By 1950, the short line had gross revenues of $244,253, a substantial amount for such a little operation. Figures increased to more than $300,000 by the early 1960s. More steamers arrived during the 1950s; 2-8-0 #6 was acquired from the Southern to replace #4 in 1952, and three 0-6-0s (#7, #8, and #9) were purchased between 1956 and 1958. Eventually, #6 was retired. In all of its years, the company owned only one new locomotive: the 2-8-0 #1 was built by H. K. Porter, Inc. and delivered to the railroad on March 1, 1915. It was followed by 2-8-0 #2 in 1938, also of Southern heritage, while 4-6-0 #3 was a former Georgia & Florida Railway unit picked up in 1941.
Steam enjoyed a long life on the Virginia Blue Ridge, thanks to both redundancy and a workforce who were somewhat nostalgic about the motive power. Before the company retired its remaining fleet, four were still in service and all were 0-6-0s (nos. 5, 7, 8, and 9). Diesels finally replaced steam on June 18, 1963, when a pair of Electro-Motive SW1 switchers arrived.
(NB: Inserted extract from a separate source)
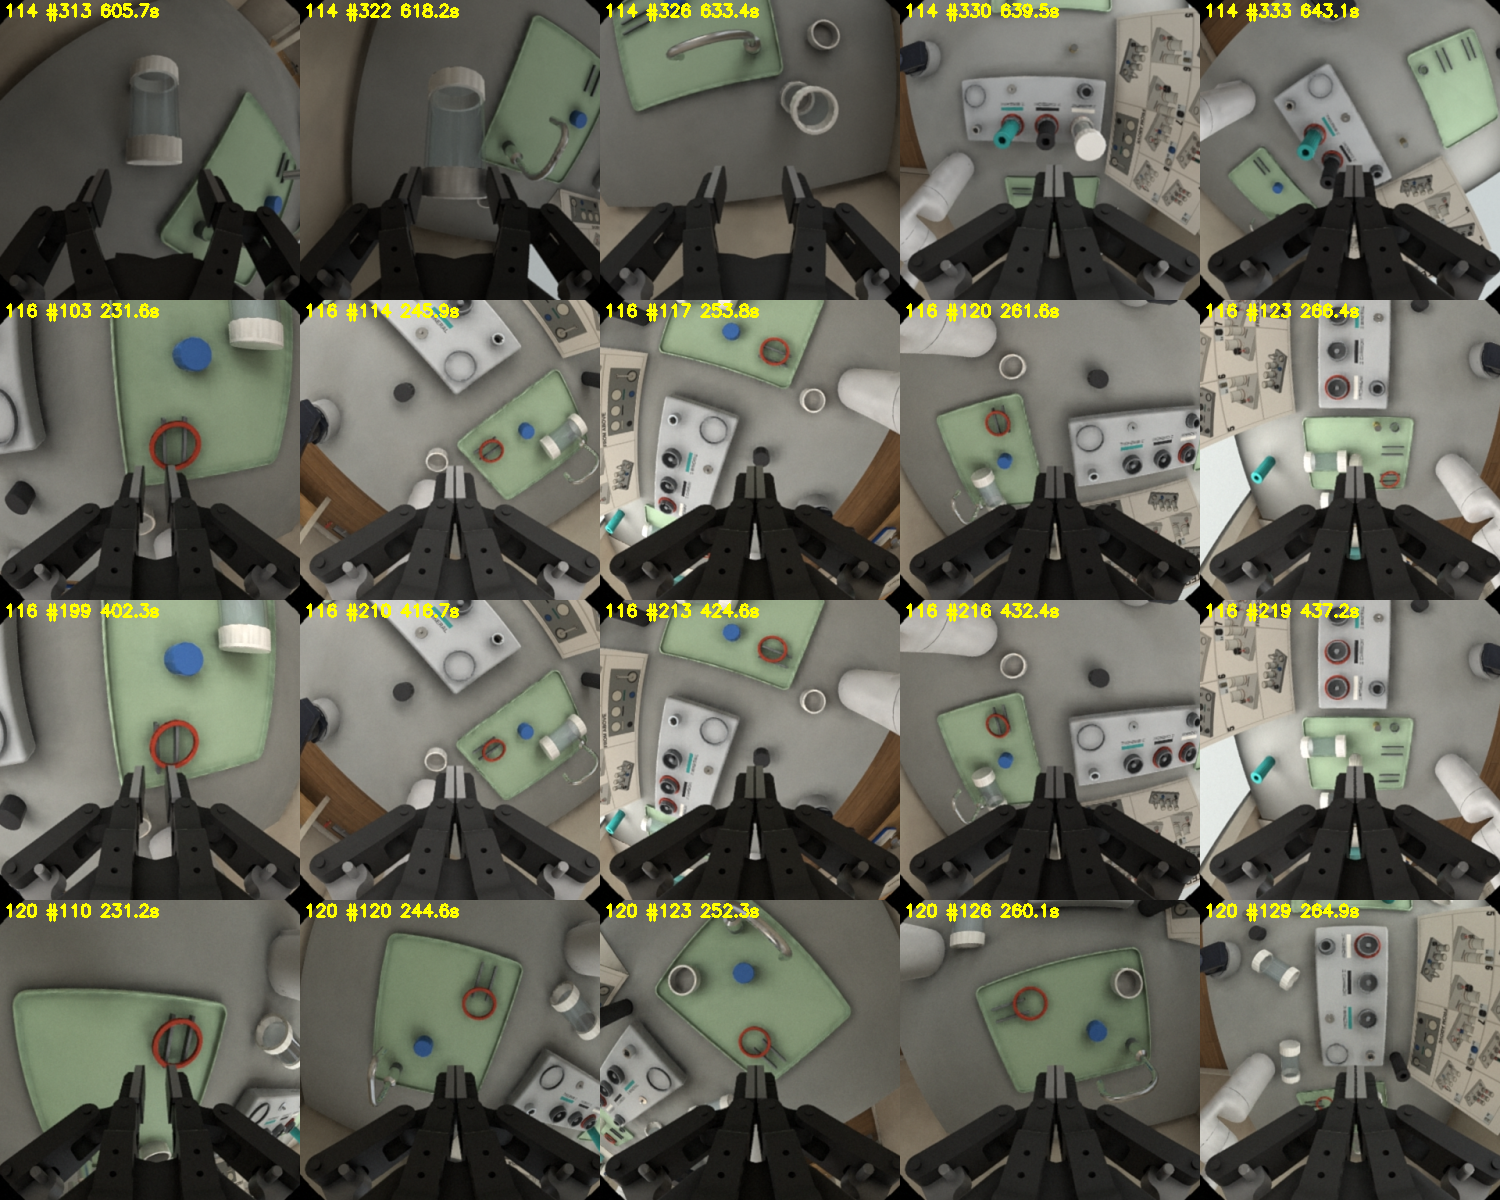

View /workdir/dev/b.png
Numbers 10 and 11 were built as Delaware, Lackawanna & Western #430 and #427, respectively, in 1940. A few years later, a third unit (#12) arrived on June 7, 1965. Also of Lackawanna heritage, the engine was built in 1940 as #432.
Times remained good on the VBR until 1970 when American Cyanamid announced it was closing its facility and moving to Georgia, effective June 15, 1971. Around the same time, the Riverton Lime & Stone Company also shuttered its operations, which left the railroad with International Minerals & Chemical Company as its only remaining customer. Finally, in May 1980, they too announced their plant would close. On July 1, the Virginia Blue Ridge Railway was embargoed; in 1985 the rails were removed.
Today, five of the VBR’s nine steam locomotives survive: 0-6-0 #4 pulls excursions on the Wilmington & Western in Delaware as #58; 0-6-0 #5 is preserved by the Whippany Railway Museum of New Jersey as U.S. Army #4039, which is restoring the locomotive to operation; 2-8-0 #6 is also owned by the Whippany Railway Museum and preserved as Southern #385; 0-6-0 #8 is privately owned in Maryland as #2; and 0-6-0 #9 is currently owned by short line SMS Rail Lines of New Jersey, who is working to restore the locomotive to operation.
Railroad attractions in Virginia include the C&O Railway Heritage Center in Clifton Forge; Eastern Shore Railway Museum in Parksley; Fairfax Station Railroad Museum in Fairfax Station; Historic Cambria Depot & Scale Cabinetmaker Museum in Christiansburg; Carson Depot Library in Carson, part of the Appomattox Regional Library; Lancaster Antique Train & Toy Collection in Portsmouth; O. Winston Link Museum and Virginia Museum of Transportation in Roanoke; Richmond Railroad Museum in Richmond; Suffolk Seaboard Station Railroad Museum in Suffolk; and the U.S. Army Transportation Museum at Fort Eustis.